Wednesday, October 09, 2002

Profiteers of the Warfare State




Larry Ellison has an idea. The relentlessly self-promoting CEO of Oracle Corp., a Silicon Valley software company famous for its ability to grab government contracts, envisions post-September 11 America as a country where everyone walks around with a "smart card." Days after the terrorist attacks, the opportunistic Ellison was all over the media claiming that "We need a national ID card with our photograph and thumbprint digitized and embedded in the ID card."

Naturally, it would all be backed up by an Oracle database. And, of course, he will do it for free—at least until the first inevitable "upgrade."

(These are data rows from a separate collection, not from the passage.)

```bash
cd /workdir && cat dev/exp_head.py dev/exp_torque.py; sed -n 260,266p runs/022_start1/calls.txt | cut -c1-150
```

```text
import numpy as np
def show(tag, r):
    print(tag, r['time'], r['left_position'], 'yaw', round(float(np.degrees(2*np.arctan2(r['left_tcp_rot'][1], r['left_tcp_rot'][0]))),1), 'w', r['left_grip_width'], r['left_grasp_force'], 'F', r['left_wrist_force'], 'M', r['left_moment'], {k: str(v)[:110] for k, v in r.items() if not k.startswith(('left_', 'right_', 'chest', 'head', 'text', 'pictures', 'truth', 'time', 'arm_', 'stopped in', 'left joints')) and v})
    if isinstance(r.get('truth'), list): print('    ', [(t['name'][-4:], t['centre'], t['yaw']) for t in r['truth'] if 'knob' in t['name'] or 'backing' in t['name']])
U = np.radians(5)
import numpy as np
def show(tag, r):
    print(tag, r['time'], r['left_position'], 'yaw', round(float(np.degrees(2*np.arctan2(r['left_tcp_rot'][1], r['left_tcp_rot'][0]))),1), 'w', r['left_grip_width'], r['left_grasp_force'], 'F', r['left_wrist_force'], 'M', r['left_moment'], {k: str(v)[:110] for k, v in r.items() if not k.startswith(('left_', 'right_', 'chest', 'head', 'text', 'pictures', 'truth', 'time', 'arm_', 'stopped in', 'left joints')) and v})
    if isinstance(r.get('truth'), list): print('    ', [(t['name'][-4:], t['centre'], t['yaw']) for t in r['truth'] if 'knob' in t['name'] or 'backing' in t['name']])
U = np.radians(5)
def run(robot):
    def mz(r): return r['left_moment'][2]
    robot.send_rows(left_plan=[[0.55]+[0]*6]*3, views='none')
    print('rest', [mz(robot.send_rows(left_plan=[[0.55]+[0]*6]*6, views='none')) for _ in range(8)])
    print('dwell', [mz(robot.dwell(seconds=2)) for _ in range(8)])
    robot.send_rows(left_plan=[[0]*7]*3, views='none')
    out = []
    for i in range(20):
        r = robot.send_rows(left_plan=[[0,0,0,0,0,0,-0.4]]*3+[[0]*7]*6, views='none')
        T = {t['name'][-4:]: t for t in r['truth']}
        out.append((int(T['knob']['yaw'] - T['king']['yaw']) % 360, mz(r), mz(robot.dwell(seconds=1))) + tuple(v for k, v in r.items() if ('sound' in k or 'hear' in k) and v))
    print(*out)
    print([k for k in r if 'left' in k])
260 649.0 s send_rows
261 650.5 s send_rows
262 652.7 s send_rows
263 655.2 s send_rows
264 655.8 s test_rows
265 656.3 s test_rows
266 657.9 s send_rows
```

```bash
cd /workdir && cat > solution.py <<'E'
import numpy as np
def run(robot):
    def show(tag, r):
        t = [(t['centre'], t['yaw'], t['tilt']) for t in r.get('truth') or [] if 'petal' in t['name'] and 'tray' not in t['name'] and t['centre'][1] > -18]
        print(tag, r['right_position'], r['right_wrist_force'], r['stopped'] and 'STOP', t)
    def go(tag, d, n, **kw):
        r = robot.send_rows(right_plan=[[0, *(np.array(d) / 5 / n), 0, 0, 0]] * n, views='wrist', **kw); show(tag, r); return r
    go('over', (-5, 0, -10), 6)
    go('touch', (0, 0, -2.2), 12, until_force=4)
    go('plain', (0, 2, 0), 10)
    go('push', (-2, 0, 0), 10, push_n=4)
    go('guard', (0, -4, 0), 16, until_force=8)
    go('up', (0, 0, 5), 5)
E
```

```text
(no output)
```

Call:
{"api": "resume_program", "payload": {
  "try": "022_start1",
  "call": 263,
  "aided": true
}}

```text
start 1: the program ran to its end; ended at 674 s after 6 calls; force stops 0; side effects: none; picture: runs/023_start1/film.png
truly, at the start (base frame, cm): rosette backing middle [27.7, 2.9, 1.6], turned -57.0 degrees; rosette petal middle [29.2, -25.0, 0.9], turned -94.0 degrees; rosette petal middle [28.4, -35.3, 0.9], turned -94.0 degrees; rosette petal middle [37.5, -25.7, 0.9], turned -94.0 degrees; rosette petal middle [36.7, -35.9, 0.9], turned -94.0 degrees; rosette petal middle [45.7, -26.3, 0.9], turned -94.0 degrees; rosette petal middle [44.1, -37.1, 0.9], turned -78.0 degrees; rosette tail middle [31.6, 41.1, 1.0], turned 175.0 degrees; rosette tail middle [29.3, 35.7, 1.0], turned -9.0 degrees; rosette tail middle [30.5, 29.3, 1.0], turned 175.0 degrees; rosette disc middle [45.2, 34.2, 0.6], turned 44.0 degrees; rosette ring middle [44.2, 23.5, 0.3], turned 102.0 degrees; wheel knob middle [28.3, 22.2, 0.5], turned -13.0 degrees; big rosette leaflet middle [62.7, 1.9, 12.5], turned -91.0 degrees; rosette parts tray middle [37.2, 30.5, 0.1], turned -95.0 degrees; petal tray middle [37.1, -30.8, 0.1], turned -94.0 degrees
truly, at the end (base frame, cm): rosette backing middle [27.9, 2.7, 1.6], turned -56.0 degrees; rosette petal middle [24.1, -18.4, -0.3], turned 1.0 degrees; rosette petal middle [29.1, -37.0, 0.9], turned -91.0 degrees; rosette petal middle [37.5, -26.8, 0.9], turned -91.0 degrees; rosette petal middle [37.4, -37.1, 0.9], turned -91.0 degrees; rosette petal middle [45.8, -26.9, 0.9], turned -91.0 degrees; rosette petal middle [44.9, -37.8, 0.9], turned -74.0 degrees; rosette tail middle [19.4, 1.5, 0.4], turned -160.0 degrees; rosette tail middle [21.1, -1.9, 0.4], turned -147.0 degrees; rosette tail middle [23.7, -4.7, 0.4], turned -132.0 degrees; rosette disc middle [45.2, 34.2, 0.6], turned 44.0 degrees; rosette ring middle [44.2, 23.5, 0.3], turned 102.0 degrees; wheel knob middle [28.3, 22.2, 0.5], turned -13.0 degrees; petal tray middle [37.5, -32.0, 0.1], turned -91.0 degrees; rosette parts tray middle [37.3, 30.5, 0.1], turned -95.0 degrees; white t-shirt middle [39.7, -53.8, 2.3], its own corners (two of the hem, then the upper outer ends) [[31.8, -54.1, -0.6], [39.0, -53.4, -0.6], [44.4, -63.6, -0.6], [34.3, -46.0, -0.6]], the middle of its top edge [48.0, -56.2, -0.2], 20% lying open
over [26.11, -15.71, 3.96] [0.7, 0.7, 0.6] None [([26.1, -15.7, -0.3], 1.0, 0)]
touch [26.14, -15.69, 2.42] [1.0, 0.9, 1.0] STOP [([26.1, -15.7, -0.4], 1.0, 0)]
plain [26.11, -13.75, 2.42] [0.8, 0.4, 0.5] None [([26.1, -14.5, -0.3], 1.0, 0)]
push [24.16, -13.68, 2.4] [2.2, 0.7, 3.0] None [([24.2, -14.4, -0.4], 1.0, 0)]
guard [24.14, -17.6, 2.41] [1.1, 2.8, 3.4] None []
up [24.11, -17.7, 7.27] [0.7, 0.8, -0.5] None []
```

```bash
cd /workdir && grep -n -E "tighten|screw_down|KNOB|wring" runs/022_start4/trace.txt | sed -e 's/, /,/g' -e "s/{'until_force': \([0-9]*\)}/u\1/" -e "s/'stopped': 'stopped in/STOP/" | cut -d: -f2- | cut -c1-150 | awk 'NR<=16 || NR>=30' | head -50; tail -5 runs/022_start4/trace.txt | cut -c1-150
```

The only way to protect ourselves from terrorists is to "ensure that all the information in myriad government databases was integrated into a single national file," says Ellison. Oh, and we should not worry about the government intruding where it is not supposed to, because privacy is so pre-September 11: "Well, this privacy you're concerned about is largely an illusion," Ellison told news anchor Hank Plante of San Francisco's KPIX-TV shortly after September 11. "All you have to give up is your illusions, not any of your privacy. Right now, you can go onto the Internet and get a credit report about your neighbor and find out where your neighbor works, how much they [sic] earn and if they [sic] had a late mortgage payment and tons of other information."

We are all serfs now, anyway, so why not wear the slave collar and be done with it? It is an interesting argument to make, and oddly compelling—but not to real Americans, who never were serfs and never will be.

We have been so busy worrying about Big Brother snooping, says Ellison, that "we've made it impossible for the government to protect us." That's right: It is our fault that the FBI obstructed its own terror investigation and failed to detect a terrorist plot more than five years in the making. Besides, all this anxiety about such archaic abstractions as "liberty" and "privacy" is rather dated. "Two hundred years ago, Thomas Jefferson warned us that our liberties were at risk unless we exercised 'eternal vigilance,'" writes Ellison in the War Street Journal—but "Jefferson lived in an age of aristocrats and monarchs."

We, on the other hand, live in a age of yuppies and demagogues, when such old-fashioned niceties as individual liberty and the right to be left alone have long since ceased to exist. Welcome to the new world, the world according to Larry Ellison; and please, put on your slave bracelet—it is for your own protection.